12 ABD’de yargılama bir spor gibi görülmekte, kazanım için yüksek transfer ücretleriyle en iyi oyuncuların takıma alınması gibi en iyi avukatlar tutularak davanın kazanılmasına çalışılmaktadır. Zenciler, kendilerini ezilen, mağdur olarak görmeleri, beyazlara oranla daha fazla mahkûm olduklarını düşünmeleri sonucu, parası olduğu için en iyi avukatları tutan O.J. Simpson hakkındaki beraat kararını coşkuyla kutladılar. Hukuk davasında ise, aynı kanıtlarla Simpson suçlu bulunarak tazminata mahkûm oldu (1997). Bu fark her iki davada jüri üyelerinin sosyal konumundan kaynaklanmıştır. 

13 Ceza hukuku uygulamasında sosyal (kültürel) norm savunusu için bkz. S. Üye. “Amerikan Hukuku ve Asya Kültürü: Bir Karşılaşma” HFSA 17, İst., 2007, ss.108-119. Bkz. M. Şerif. The Pschology of Social Norms, New York: Harper, 1936.

14 Yalçın Doğan. “Sahte İçki Cinayetleri” T 24 (10/02/2025): Alkollü içkilerde vergiler çok yüksek, fiyatlar anormal pahalı. Sahte içkide vergi yok, ucuza geliyor.
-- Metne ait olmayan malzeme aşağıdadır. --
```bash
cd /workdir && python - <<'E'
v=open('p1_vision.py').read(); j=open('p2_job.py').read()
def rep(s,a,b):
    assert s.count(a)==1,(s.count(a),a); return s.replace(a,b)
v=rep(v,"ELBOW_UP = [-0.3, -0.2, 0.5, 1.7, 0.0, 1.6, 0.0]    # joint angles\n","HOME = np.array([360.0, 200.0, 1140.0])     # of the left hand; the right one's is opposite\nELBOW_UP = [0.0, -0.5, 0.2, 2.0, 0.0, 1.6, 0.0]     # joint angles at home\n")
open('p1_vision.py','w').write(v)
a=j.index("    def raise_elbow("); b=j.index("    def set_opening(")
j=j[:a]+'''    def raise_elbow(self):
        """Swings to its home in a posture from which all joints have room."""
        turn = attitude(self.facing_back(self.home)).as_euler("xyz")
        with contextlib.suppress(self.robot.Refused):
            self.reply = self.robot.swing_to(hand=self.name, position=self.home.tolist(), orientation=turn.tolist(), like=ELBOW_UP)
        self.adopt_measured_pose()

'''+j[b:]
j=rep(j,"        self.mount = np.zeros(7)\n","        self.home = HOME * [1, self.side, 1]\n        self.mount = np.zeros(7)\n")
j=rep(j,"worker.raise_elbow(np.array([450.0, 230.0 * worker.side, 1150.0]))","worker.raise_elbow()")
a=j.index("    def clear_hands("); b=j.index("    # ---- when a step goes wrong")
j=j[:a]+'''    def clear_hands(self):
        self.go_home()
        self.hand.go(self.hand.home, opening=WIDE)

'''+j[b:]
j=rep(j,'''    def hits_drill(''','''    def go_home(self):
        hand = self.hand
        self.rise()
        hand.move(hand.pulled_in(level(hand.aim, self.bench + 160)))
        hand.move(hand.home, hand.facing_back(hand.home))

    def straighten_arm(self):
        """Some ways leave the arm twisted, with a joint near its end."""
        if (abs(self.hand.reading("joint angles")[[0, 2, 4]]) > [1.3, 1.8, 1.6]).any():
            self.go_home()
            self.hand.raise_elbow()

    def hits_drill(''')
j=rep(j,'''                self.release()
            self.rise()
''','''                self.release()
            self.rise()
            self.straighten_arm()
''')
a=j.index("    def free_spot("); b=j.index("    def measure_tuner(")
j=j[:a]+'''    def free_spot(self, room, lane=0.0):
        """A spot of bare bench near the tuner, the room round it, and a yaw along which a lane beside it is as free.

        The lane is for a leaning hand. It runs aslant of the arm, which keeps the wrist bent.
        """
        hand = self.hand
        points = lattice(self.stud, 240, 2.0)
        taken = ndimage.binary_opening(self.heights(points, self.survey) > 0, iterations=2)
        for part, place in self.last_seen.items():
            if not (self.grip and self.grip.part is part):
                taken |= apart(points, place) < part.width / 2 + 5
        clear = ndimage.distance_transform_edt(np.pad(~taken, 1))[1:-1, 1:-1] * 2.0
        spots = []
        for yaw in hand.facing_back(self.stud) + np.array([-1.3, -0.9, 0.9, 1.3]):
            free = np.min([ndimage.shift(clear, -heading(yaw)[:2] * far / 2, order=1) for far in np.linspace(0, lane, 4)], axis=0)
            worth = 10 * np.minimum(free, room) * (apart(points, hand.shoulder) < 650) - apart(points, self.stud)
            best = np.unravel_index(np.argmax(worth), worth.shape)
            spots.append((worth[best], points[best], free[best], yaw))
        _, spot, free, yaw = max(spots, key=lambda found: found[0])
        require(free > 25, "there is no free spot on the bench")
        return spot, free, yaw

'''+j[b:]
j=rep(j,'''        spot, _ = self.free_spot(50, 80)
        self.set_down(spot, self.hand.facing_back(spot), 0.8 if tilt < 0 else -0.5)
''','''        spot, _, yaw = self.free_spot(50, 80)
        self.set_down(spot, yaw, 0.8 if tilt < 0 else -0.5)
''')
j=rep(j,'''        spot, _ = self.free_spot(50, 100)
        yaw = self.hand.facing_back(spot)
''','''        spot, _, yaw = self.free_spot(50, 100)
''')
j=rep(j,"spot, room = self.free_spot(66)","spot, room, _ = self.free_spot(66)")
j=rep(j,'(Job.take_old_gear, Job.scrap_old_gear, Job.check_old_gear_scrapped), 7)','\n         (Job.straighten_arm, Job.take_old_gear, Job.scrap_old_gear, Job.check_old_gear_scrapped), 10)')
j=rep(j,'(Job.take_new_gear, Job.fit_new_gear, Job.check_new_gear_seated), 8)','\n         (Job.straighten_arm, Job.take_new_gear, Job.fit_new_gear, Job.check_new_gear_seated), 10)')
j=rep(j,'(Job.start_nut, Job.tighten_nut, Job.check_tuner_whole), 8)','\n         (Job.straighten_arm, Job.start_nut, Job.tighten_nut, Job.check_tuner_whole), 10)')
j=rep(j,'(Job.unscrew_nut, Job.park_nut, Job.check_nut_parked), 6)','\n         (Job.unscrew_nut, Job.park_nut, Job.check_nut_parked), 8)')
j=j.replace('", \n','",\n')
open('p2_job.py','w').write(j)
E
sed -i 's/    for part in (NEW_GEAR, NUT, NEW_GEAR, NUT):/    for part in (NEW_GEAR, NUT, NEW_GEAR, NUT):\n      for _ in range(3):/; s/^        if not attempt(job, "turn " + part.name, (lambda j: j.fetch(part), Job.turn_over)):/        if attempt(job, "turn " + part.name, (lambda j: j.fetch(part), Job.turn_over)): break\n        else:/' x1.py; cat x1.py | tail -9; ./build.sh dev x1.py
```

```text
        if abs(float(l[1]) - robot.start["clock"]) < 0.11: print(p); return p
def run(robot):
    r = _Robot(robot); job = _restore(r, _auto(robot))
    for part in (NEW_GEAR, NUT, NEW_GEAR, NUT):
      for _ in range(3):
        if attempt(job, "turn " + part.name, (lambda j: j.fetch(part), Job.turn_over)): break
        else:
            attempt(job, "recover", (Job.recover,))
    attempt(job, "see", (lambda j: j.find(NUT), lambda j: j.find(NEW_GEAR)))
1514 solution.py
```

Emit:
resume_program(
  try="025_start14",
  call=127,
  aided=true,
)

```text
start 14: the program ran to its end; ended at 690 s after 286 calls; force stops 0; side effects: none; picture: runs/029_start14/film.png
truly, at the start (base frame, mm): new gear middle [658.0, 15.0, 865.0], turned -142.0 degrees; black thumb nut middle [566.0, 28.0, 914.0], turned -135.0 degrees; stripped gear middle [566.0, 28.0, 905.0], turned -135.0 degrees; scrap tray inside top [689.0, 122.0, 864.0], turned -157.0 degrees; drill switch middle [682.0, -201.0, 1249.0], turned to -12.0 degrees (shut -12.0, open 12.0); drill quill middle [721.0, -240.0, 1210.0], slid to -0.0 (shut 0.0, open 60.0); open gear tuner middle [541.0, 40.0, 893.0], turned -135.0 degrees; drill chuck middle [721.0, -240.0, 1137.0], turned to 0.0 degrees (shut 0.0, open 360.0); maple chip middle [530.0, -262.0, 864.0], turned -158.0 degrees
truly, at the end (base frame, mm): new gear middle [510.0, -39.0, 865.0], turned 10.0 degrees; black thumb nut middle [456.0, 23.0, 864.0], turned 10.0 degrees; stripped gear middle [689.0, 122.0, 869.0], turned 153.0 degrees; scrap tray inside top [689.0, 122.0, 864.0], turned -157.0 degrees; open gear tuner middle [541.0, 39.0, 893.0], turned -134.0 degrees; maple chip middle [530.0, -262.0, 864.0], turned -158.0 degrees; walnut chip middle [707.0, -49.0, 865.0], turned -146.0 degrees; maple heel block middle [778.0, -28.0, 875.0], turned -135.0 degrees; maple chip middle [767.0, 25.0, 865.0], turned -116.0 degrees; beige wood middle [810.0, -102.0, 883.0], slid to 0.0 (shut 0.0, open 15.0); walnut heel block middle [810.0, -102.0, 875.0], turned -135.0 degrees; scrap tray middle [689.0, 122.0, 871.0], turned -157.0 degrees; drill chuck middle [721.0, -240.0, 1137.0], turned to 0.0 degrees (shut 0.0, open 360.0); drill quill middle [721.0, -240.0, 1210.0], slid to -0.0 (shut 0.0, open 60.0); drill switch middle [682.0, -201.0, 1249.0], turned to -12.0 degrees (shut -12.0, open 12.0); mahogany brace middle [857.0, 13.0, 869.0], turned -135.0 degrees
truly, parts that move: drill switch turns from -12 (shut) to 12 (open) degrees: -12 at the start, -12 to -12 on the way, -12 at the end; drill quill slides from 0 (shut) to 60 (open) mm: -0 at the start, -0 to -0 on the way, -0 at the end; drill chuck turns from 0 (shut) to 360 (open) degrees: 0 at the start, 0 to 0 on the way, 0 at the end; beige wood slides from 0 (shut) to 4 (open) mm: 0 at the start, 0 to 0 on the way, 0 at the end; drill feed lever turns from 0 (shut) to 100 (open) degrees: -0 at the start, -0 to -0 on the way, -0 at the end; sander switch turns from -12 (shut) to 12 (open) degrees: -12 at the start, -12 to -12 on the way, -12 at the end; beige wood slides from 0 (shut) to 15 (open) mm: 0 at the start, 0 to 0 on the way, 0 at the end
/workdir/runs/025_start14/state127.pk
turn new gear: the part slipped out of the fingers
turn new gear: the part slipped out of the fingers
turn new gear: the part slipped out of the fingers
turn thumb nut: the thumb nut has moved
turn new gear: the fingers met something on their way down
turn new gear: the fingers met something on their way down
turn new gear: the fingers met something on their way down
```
Ucuzluk beraberinde ölümleri getiriyor: Çocuk cinayetleri, kadın cinayetleri, iş cinayetleri, adi cinayetler... Neden sahte içki? Bu yüksek cezalar ortada iken, birileri bunu neden göze alıyor, neden sahte içki üretiyor ve satıyor?.. Sahte içki daha ucuz olduğu için. Alkollü içkilerde vergiler çok yüksek, fiyatlar anormal pahalı. Sahte içkide vergi yok, ucuza geliyor. Ucuzluk beraberinde ölümleri getiriyor. “Bir litre rakıda ÖTV tutarı bugün 1.365 lira 75 kuruş. 2010 yılında ise, bir litre rakıda ÖTV 51 lira 48 kuruş. On beş yıllık artış oranı yüzde 2.553 (iki bin beş yüz elli üç). Bir litre cin, votka ve viskide ÖTV tutarı daha yüksek, 1.536 lira 43 kuruş.” İnanılmaz yüksek vergiler. Şimdilik 103 sahte içki cinayeti.

15 Ayrıca bkz. Mustafa Yıldıran. Türkiye’de Kayıt Dışı Ekonominin Büyüklüğü ve Vergi Kaybı (2005-2023) Hak-İş Uluslararası Emek ve Toplum Dergisi © Cilt: 12, Yıl: 12, Sayı. 34, (2023/3).

16 Avrupa Hâkimleri Danışma Konseyi (CCJE). Hukukun Yeknesak Şekilde Uygulanmasında Mahkemelerin Rolü-20 No’lu Görüş, Strasbourg (2017).